The learned ``scores/2`` values are reverse consensus positions. For a
learned consensus order with ``N`` items, the first item receives score
``N-1`` and the last item receives score ``0``.

This positional encoding is a deterministic surrogate used to satisfy
the shared ``ranker_protocol`` scoring interface.

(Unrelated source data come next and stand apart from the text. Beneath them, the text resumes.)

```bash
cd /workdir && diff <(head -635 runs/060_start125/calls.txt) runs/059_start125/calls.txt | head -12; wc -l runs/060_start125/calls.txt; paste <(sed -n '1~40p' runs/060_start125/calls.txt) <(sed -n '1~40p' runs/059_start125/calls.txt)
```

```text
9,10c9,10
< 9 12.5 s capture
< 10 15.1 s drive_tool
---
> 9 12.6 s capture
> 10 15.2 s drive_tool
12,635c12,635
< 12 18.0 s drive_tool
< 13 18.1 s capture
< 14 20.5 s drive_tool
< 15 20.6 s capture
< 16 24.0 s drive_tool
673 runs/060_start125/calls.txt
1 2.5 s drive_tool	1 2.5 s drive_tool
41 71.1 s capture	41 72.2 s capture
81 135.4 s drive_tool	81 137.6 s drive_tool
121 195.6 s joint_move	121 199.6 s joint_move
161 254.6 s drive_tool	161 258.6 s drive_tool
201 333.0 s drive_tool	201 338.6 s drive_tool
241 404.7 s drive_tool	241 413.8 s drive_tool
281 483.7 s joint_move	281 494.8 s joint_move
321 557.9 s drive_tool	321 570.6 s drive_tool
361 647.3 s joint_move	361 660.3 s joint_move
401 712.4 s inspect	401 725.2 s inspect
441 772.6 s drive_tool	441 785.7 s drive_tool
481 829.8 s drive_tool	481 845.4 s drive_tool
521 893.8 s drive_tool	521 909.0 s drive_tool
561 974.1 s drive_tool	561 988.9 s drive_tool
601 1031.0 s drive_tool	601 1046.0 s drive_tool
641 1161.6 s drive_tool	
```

The authoritative
Kemeny-Young output is the full ``consensus_ranking/2`` order together
with its ``consensus_score/2`` agreement value.

Diagnostics syntax
------------------

The ``diagnostics/2`` predicate returns a list of metadata terms with
the form:

::

   [
       model(kemeny_young_ranker),
       options(Options),
       consensus_ranking(ConsensusRanking),
       consensus_score(ConsensusScore),
       dataset_summary(DatasetSummary)
   ]

Ranker representation
---------------------

The learned ranker is represented by a compound term of the form:

::

   kemeny_young_ranker(Items, Scores, Diagnostics)

Where:

- ``Items``: List of ranked items.
- ``Scores``: List of ``Item-Score`` pairs.
- ``Diagnostics``: List of metadata terms, including the effective
  options, selected consensus ranking, maximum agreement score, and
  dataset summary.

Notes
-----

Kemeny-Young optimization is NP-hard in general. This implementation
uses an exact branch-and-bound search and is intended for small to
moderate item sets.

References
----------

1. Kemeny, J. G. (1959). *Mathematics without numbers*.
2. Young, H. P. (1988). *Condorcet's theory of voting*.